View Full Version : Has there ever been a christian that got you thinking?
Bagger_Vance
May 26th 2006, 11:30 PM
I can say with all honesty that not one I've read on TWEBB has ever shook my foundations in the least but being a former christian I can say that a couple at least made good arguments at the time.
I think CS Lewis who gets hammered here and rightly so. In some ways he deserves to be discredited but he is also insanely clever, humorous, and fun to read. I think his great skill was making you want to believe that he was right. He could paint a landscape that made you want to be a part of it if for nothing else just to hang out with him. At least that is what I think.
Another for me was/is Ravi Zacharias. When I was a christian he was the guy I listened too. I never put much stock in Hagee's charts, Hinn's spectacles, or Billy Graham's oratory skills. But Ravi was different. He is a smart guy. There is no denying that but sometimes I listen to him and I wonder how he is unable to direct his highly perceptive mind onto his on faith. You see him skewer Islam, Hinduism, Buddhism, and the like with high degrees of accuracy but it seems his blinders come on as soon as he discusses christianity. In a lot of ways I think Ravi helped me deconvert by showing me how baseless religion was. He just didn't mean for me to take his tools and turn them on Christianity.
What about you guys?
robrecht
May 26th 2006, 11:46 PM
Hey, Bagger. I don't know any of the people you mentioned 'cept Lewis.

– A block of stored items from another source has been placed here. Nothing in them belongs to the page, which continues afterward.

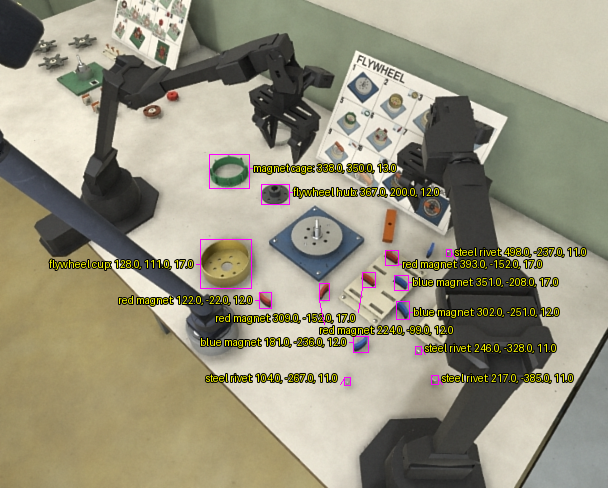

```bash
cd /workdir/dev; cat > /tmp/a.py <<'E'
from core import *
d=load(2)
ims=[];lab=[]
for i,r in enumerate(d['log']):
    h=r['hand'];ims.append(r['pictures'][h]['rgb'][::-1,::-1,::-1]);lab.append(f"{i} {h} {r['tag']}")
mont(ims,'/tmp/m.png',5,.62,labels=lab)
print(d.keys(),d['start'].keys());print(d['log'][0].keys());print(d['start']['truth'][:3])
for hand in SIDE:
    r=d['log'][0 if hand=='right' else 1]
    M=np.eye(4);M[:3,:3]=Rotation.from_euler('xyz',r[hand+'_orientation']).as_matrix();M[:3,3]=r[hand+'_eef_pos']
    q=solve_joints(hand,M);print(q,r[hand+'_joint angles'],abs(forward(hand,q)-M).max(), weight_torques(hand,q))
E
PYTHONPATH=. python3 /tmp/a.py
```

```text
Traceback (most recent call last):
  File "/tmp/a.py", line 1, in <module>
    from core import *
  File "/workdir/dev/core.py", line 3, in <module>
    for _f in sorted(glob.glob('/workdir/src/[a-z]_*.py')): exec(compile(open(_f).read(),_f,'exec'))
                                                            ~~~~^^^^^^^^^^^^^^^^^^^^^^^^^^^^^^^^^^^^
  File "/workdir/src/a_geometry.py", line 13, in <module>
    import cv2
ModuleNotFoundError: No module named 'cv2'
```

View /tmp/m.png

But I just noticed your Woody Guthrie guitar avatar. Cool. Have you ever heard his "Jesus Christ" rewrite of "Jesse James"? Like that song. Brilliant song.
robrecht
May 26th 2006, 11:59 PM
No but I absolutely have to hear it! I love Woody Guthrie. Pure genius. Is it on any of his CD collections that you can buy?I have it somewhere on cassette, which was a compilation of a lot of his songs so I'm sure it's available. I combined the two different versions and play it on guitar so I actually haven't listened to him singing it for quite some time.
U2 has a great rock version on this tribute album (http://www.amazon.com/gp/product/B0000026HV/002-5786308-8383203?v=glance&n=5174)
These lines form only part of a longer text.